情報管理(その5)

JR
目次

4.5 情報セキュリティ

近年、外部の者によりホームページが書き換えられる事件や、組織内に留めておくべき情報が外部または内部の者により盗まれる事件が多発している。このような情報に関する犯罪が増加しており、社会が情報化、ネットワーク化への依存度を強めるに従い、情報セキュリティの重要性が以前にも増して高まっている。
 セキュリティという言葉は、一般的には防犯を意味する。一般的な防犯ではその対象は人間や建物であるが、情報セキュリティにおける対象は、広い意味での情報である。
ネットワーク社会と呼ばれる今日では、コンピュータで管理する情報の割合が高くなっているが、それ以外の紙面の文書やマニュアル類、メモ、電話の会話などについても、情報セキュリティの対象である。

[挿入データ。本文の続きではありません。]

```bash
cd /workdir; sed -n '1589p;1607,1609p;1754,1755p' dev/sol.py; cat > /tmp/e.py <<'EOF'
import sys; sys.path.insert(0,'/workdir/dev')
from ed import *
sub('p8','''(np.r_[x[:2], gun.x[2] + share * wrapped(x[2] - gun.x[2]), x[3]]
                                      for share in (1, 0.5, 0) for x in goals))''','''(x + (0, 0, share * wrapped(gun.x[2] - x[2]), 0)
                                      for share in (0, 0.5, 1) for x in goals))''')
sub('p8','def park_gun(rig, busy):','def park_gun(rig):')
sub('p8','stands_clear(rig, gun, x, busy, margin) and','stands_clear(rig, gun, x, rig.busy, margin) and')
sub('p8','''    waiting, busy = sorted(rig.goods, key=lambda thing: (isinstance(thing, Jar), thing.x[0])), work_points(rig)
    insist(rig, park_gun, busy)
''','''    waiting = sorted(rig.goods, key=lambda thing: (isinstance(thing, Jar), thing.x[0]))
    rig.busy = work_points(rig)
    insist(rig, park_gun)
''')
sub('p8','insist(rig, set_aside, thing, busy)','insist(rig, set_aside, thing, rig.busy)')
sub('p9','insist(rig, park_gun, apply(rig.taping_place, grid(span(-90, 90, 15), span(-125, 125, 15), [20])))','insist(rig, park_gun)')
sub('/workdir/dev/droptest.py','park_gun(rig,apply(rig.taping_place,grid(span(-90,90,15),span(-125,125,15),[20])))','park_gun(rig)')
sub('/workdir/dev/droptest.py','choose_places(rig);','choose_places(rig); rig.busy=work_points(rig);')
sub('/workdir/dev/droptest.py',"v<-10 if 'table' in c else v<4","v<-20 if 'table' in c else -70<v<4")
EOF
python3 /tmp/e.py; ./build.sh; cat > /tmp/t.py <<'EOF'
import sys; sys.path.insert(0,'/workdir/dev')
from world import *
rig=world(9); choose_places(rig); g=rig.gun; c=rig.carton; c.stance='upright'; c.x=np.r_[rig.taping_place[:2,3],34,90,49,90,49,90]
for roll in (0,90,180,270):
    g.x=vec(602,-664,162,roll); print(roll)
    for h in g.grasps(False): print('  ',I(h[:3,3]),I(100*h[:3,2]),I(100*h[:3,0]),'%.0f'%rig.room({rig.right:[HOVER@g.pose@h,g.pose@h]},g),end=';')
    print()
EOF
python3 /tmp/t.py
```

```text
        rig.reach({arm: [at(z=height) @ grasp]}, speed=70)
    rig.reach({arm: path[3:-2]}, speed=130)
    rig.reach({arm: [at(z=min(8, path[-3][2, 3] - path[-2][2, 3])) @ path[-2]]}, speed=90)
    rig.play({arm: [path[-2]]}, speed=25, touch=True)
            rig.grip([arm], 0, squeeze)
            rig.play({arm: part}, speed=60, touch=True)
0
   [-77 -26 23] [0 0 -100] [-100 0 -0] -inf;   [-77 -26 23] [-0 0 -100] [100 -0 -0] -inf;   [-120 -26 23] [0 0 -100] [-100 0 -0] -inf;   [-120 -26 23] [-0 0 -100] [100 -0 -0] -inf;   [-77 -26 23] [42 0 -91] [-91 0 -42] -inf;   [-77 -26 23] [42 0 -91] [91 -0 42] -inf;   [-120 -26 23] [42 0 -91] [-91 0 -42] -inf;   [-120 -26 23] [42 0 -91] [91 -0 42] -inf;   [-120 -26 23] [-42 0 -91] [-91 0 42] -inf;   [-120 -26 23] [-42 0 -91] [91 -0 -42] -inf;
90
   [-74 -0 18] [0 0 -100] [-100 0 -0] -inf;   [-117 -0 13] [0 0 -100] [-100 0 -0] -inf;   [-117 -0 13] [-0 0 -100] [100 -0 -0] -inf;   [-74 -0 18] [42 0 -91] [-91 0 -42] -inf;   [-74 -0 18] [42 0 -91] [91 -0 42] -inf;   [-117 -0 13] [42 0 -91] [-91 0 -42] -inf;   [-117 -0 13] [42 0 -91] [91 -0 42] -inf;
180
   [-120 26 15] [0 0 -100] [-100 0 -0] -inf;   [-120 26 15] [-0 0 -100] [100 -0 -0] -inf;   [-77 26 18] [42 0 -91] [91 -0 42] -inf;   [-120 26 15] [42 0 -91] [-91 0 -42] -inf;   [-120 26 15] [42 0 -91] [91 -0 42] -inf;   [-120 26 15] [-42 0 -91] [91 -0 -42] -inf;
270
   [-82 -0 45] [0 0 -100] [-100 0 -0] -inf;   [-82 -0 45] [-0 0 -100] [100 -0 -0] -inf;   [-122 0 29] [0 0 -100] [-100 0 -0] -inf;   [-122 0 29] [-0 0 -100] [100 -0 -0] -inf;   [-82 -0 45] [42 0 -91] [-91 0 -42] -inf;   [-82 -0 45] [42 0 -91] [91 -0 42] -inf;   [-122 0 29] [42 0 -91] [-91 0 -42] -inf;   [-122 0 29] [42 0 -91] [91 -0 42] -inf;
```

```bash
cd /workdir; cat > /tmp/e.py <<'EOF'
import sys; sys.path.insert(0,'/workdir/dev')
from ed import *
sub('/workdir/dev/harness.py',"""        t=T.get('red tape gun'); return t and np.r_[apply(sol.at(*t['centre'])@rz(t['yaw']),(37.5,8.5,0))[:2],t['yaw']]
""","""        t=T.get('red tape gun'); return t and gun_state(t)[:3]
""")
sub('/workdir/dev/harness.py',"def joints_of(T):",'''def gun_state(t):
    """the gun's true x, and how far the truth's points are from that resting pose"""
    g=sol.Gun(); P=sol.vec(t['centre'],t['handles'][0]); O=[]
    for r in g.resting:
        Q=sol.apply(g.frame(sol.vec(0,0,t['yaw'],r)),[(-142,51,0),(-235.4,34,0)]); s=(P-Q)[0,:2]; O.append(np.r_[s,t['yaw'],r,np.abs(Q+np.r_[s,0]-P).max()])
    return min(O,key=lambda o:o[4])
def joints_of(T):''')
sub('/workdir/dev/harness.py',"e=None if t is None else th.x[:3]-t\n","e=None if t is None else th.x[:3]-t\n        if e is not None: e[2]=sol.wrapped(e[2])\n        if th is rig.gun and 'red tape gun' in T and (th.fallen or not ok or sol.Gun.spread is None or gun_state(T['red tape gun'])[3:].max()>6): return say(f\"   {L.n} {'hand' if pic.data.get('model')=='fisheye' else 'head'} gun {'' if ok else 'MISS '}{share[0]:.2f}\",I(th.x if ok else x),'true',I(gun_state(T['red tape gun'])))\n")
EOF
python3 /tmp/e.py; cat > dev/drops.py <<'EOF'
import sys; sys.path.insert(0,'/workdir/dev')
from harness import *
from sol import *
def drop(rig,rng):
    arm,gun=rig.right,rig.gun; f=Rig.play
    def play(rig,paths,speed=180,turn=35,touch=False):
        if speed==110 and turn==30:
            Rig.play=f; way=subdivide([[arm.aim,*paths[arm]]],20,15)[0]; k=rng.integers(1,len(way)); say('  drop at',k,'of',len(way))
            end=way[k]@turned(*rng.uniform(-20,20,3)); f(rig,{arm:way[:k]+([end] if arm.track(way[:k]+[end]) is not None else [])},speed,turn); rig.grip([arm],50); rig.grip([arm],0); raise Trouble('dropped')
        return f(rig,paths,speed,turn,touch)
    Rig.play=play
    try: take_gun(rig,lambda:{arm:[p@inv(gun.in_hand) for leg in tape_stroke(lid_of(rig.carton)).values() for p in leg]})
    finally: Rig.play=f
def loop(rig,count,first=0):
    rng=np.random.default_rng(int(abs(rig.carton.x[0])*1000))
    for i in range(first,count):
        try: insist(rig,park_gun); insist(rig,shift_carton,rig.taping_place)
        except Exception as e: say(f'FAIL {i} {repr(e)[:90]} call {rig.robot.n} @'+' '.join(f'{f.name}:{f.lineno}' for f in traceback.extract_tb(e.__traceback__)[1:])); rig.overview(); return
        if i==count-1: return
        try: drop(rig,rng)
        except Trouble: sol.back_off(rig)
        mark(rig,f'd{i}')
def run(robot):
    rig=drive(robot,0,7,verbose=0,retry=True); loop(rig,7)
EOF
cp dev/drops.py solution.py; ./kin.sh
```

つまり、情報セキュリティとは、まずは情報を破壊や漏洩、盗難などから守ることであり、さらに情報システムの機能を守ることも含まれると考えるべきである。そして、情報セキュリティを具体的に実施するためには、その基準となるセキュリティポリシーを策定し、それに基づいて情報リスクの把握と対策の立案、実施を適切に行っていく必要がある。

4.5.1 セキュリティポリシー

セキュリティポリシーとは、情報セキュリティに関する活動を行うための基準であり、セキュリティポリシーに従って具体的な対策が検討され実施されることとなる。このため、セキュリティポリシーに不備があれば、効果的な対策を行うことができない。以下では、セキュリティポリシーを策定する際の注意点を示す。
(1)組織の長が深く関与しなければならない
   情報や情報システムに関するセキュリティ対策は、組織全体に関わる問題であり、組織全体として取り組む問題と考える必要がある。組織の長が深く関与しなければ、組織は動かない場合がある。また、セキュリティ対策をどこまで行うかは、セキュリティレベルとコストの視点、及び市場競争における差別化(信用失墜を防ぐ手段)の視点から判断する必要があり、組織の長が決める必要がある。
(2)既成のものの真似ではなく自ら策定する必要がある(自主作成)
   組織によって守るべき情報の種類や対処すべき情報リスクの種類も異なり、さらに経営環境も異なることから、真似したものが自らの組織に適したものとはならない。
(3)現場で実行できる内容である必要がある(実行性)
   セキュリティポリシーを高く掲げても実現困難なものでは意味が無いため、現場で実施できるレベルのセキュリティ対策を導き出すものでなければならない。
   このようにして策定されたセキュリティポリシーを基に具体的な対策が検討され、ダウンロードの禁止やFDの持ち出し禁止などといった行動規準やマニュアルの作成、バックアップ装置の整備や回線の二重化などのハード対策が行われる。

4.5.2 情報リスク

情報リスクとは、情報の破壊や漏洩、盗難、及びコンピュータのダウンなど情報を管理するシステムの機能障害に関するリスクを意味する。

4.5.3 人為的な情報リスク

 情報リスクには、自然災害や事故・障害のような偶発的なものと、コンピュータ犯罪のような人為的なものがある。ホームページの改ざんなど近年特に問題となっているのは人為的な情報リスクであり、この点が安全に関わる他のリスクとは大きく異なる。故意に基づくリスクであるため対策も容易ではなく、またインターネットに接続している全ての組織がその対象となる可能性があり、組織にとって大きな脅威となりうるリスクである。 
 ここでは、具体的に組織を脅かす情報リスクを理解するために、実際に起きており大きな脅威となっている人為的な情報リスクの例を示す。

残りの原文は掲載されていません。